Step five is to build your three-day "go bag" of tools, supplies, food and water you'd really need in an emergency. ...

And there's a sixth step: Once you've created a plan like this, enjoy your life. This is now something you can stop worrying about. You can just enjoy life and enjoy the great gifts that we've been given.

Q: Of all the steps you just shared, which do you think is the most important?
A:
In an emergency, it's all about reunification. If I have my kids with me — if we're together — we will find water, we will find shelter, we will get to those resources somehow. But if I don't have my kids, it doesn't matter to me if I have food, water, shelter or any of those other things. ...

Research on community resilience has shown that having a plan in place greatly increases your survival odds in the event of a disaster.
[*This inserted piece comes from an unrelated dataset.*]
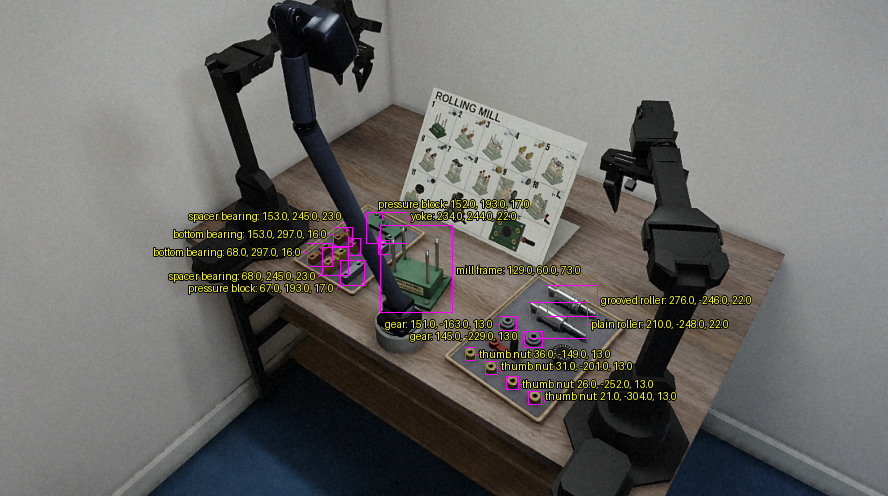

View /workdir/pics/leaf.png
It doesn't matter if you execute that specific plan or not. Isn't that amazing? Planning helps people push through denial and push through that process of deliberation ... and get to that point where they're ready to take action. In a disaster, you have to decide to act.

Q: How has being close to the Bernie Madoff situation affected your view of preparing for disasters?
A:
I know that for anyone who is looking at my company or me as an individual, it's something people have curiosity about. I hope that one day I'm able to talk about that more fully. For now, I can just say it's important to recognize that disaster comes in all shapes and sizes. There really is something for everybody. ... I certainly didn't expect this. I didn't see it coming at all. But I'll tell you this: Having a plan in place can save your sanity at a very difficult emotional time.

When [Madoff's] firm imploded and everybody left, they had everything at the office. None of them were expecting to lose their jobs that day, or to leave the office and potentially never come back, but they had these physical pieces that they needed to recover. ... Knowing where all of your financial records are and having all of those backed up and accessible to you — or to your spouse if something were to happen to you — it's just so important.